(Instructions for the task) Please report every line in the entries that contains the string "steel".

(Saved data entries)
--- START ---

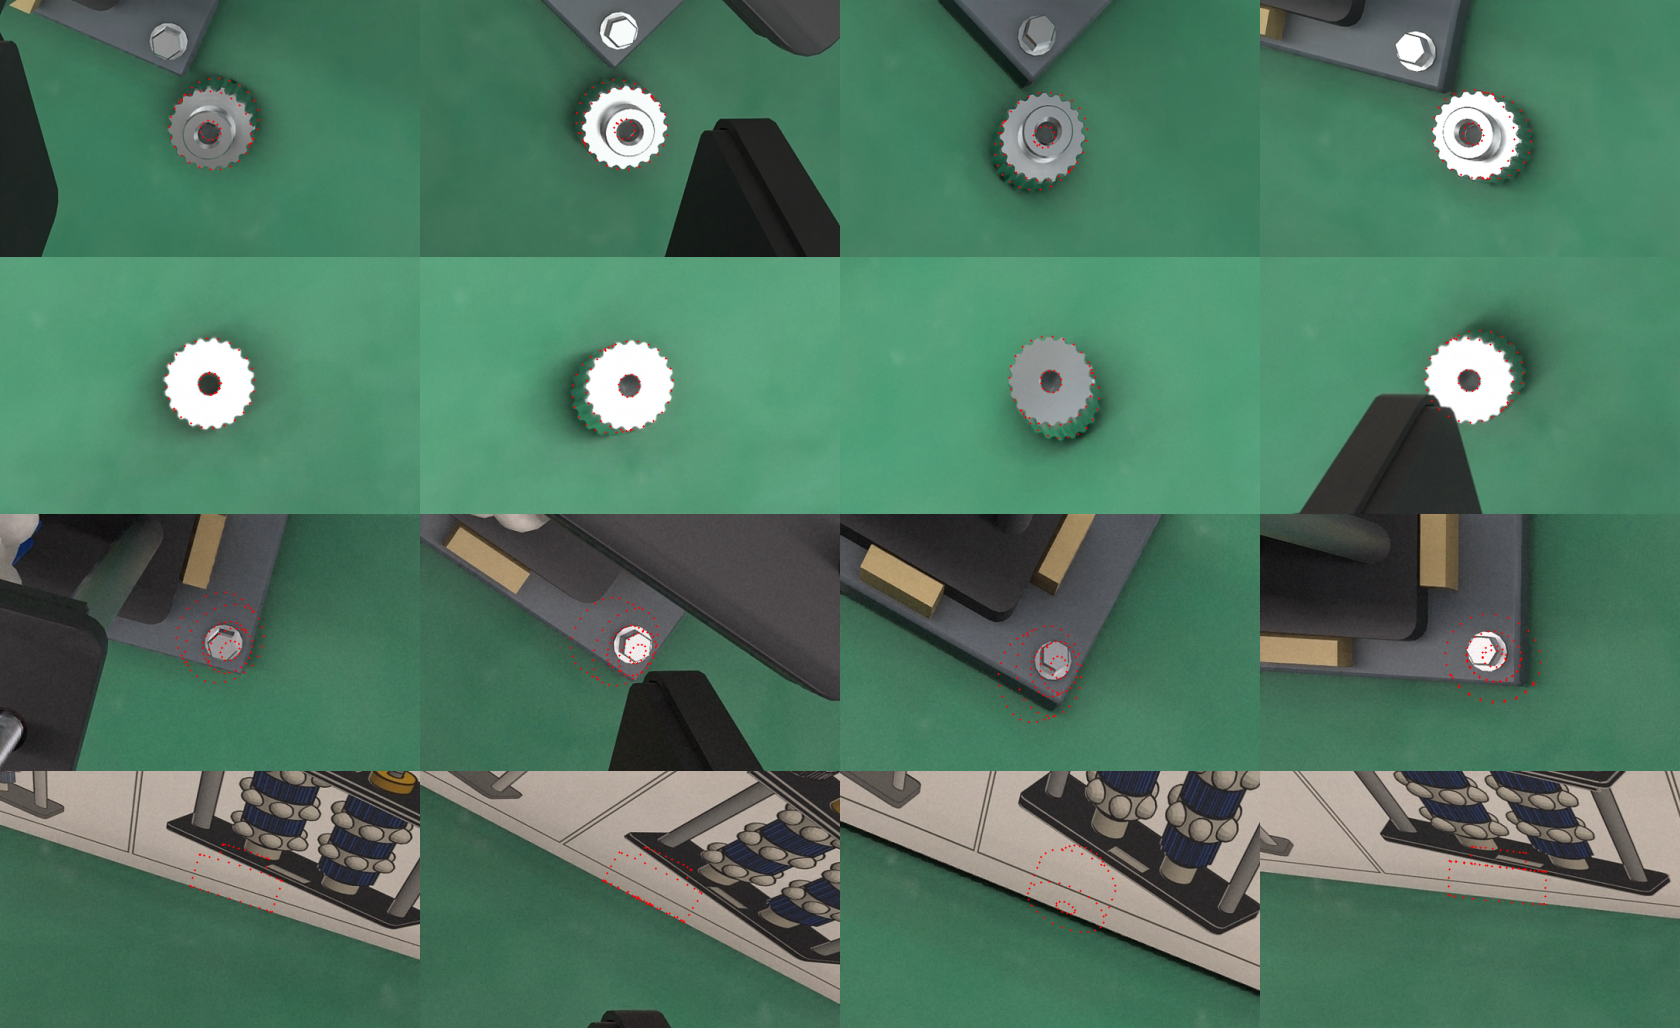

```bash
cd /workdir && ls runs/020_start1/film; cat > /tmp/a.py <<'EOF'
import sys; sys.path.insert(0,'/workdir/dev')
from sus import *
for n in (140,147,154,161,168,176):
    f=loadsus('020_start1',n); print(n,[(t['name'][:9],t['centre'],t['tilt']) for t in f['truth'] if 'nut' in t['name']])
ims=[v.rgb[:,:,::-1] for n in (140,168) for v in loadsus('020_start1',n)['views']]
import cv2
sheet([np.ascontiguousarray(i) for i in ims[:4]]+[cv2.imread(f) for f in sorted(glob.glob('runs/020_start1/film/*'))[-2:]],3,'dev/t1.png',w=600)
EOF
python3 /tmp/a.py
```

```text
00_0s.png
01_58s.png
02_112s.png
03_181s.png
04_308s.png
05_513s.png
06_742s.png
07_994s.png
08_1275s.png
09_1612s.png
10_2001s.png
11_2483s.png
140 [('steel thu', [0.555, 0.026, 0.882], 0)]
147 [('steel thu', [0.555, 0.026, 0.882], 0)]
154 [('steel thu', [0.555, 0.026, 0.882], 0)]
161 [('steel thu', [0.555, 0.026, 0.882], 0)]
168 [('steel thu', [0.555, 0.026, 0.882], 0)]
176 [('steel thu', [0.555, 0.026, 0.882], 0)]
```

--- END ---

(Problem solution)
140 [('steel thu', [0.555, 0.026, 0.882], 0)]
147 [('steel thu', [0.555, 0.026, 0.882], 0)]
154 [('steel thu', [0.555, 0.026, 0.882], 0)]
161 [('steel thu', [0.555, 0.026, 0.882], 0)]
168 [('steel thu', [0.555, 0.026, 0.882], 0)]
176 [('steel thu', [0.555, 0.026, 0.882], 0)]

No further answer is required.